Ketua Lembaga Kajian Strategis DPW Al Jam’iyatul Washliyah Medan, Dr. Azizul Kholis

Transisi Energi Berbasis Fikih: Strategi Al Washliyah Medan Lawan Krisis Iklim

MEDAN, ForestEarth.id – Organisasi masyarakat (ormas) keagamaan kini muncul sebagai kekuatan baru dalam mempercepat transisi energi hijau di Sumatera Utara (Sumut).

Melalui konsep inovatif bernama “Sedekah Energi”, Al Washliyah Medan mengajak seluruh elemen masyarakat untuk mulai beralih ke energi terbarukan demi menjaga keseimbangan alam sesuai mandat syariat.

Gagasan ini menjadi sorotan dalam workshop bertajuk “Menuju Transisi Energi Berkeadilan di Sumatera Utara: Perspektif Fikih, Kebijakan, dan Keadilan Sosial” yang digelar di Ruang Rapat Bina Graha Bapperida Provinsi Sumut, Kamis (12/3/2026).

Ketua Lembaga Kajian Strategis DPW Al Jam’iyatul Washliyah Medan, Dr. Azizul Kholis, memaparkan data simulasi yang mengejutkan terkait konsumsi energi fasilitas sosial dan pendidikan.

Di Kota Medan saja, 243 unit aset Al Washliyah diperkirakan menghabiskan biaya listrik konvensional sebesar Rp6,24 miliar per tahun.

“Jika proyeksi ini diperluas ke seluruh pengurus Al Washliyah di Sumatera Utara, nilainya bisa mencapai sekitar Rp52 miliar per tahun. Padahal ini baru satu organisasi,” jelas Azizul.

Lebih jauh, potensi penghematan pada sektor rumah ibadah jauh lebih besar. Berdasarkan data Dewan Masjid Indonesia, terdapat 10.899 masjid di Sumut. Dengan asumsi biaya listrik Rp500 ribu per bulan, total pengeluaran listrik masjid di Sumut mencapai Rp65 miliar per tahun.

Fikih Energi dan Dakwah Lingkungan

Sebagai bentuk keseriusan, Azizul mengungkapkan bahwa Al Washliyah tengah menyusun buku tentang Fikih Energi yang akan segera diterbitkan. Buku ini menekankan bahwa landasan keagamaan dan ayat-ayat Al-Qur’an memiliki landasan kuat untuk mendukung pelestarian lingkungan.

“Bayangkan jika sebagian kebutuhan listrik masjid dipenuhi oleh panel surya. Penghematan tersebut menjadi ‘Sedekah Energi’ yang sangat besar manfaatnya.
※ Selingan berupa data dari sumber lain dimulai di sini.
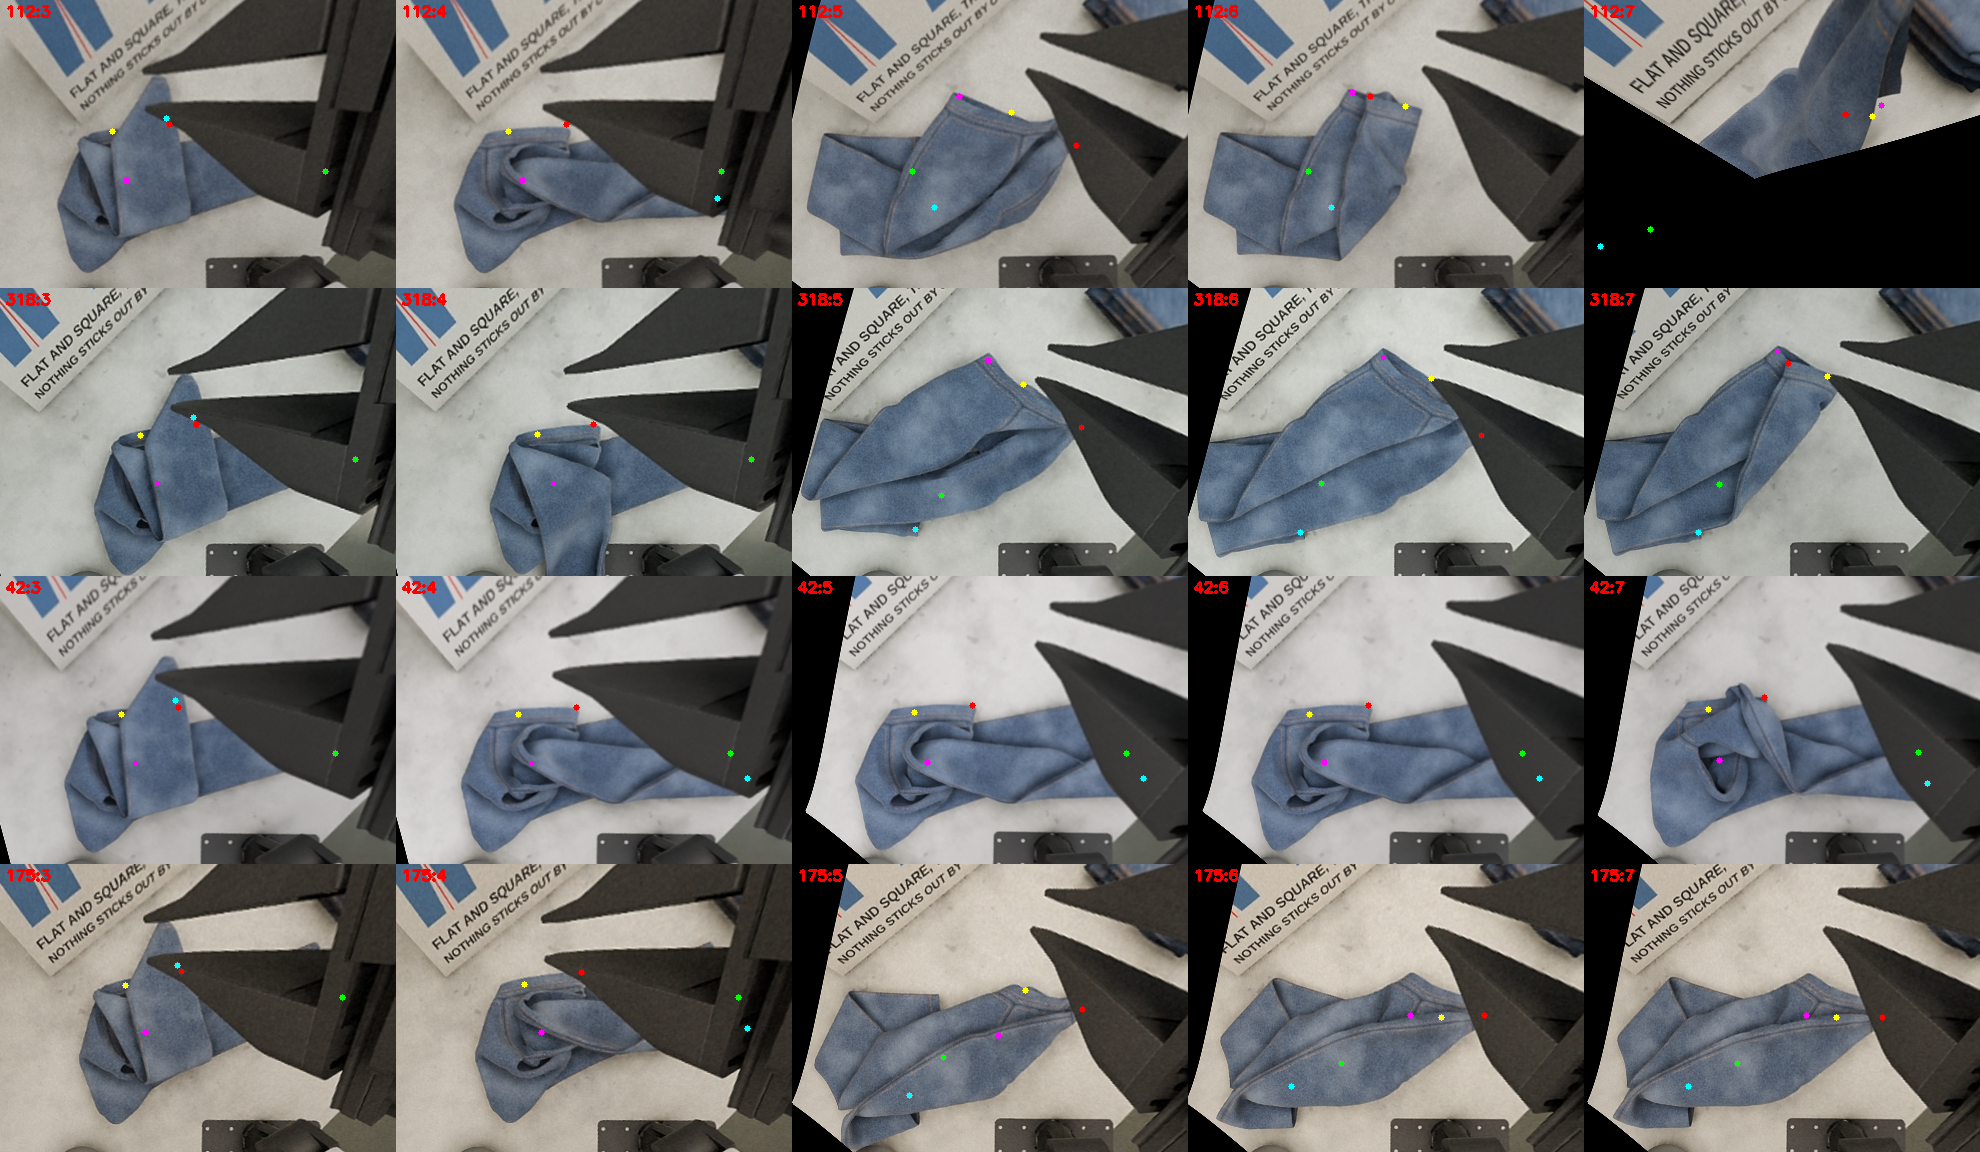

Kampanye bahwa hemat energi adalah ibadah atau Dakwah Energi bisa menjadi gerakan sosial yang kuat,” tambahnya.

Mendorong Kebijakan yang Inklusif

Direktur Green Justice Indonesia, Panut Hadisiswoyo, mendukung penuh keterlibatan ormas keagamaan. Menurutnya, di tengah lambatnya proses transisi, keterlibatan masyarakat sipil sangat penting untuk memastikan percepatan energi hijau tetap mengedepankan hak asasi manusia dan keadilan sosial.

Meski Pemprov Sumut sudah memiliki Perda Nomor 4 Tahun 2022 tentang Rencana Umum Energi Daerah, Azizul menilai perlu adanya aturan turunan yang lebih teknis agar program seperti Sedekah Energi, Wakaf Energi, dan Dakwah Energi dapat terimplementasi secara luas.

Workshop ini dihadiri oleh jajaran pejabat Pemprov Sumut, akademisi, hingga perusahaan energi besar seperti PLN UIP Sumbagut, Pertamina Patra Niaga, Indonesia Power, dan Sarulla Operation. Hasil diskusi ini akan menjadi rekomendasi strategis bagi pemerintah untuk menciptakan tata kelola energi yang tidak hanya “hijau”, tetapi juga inklusif bagi seluruh lapisan masyarakat.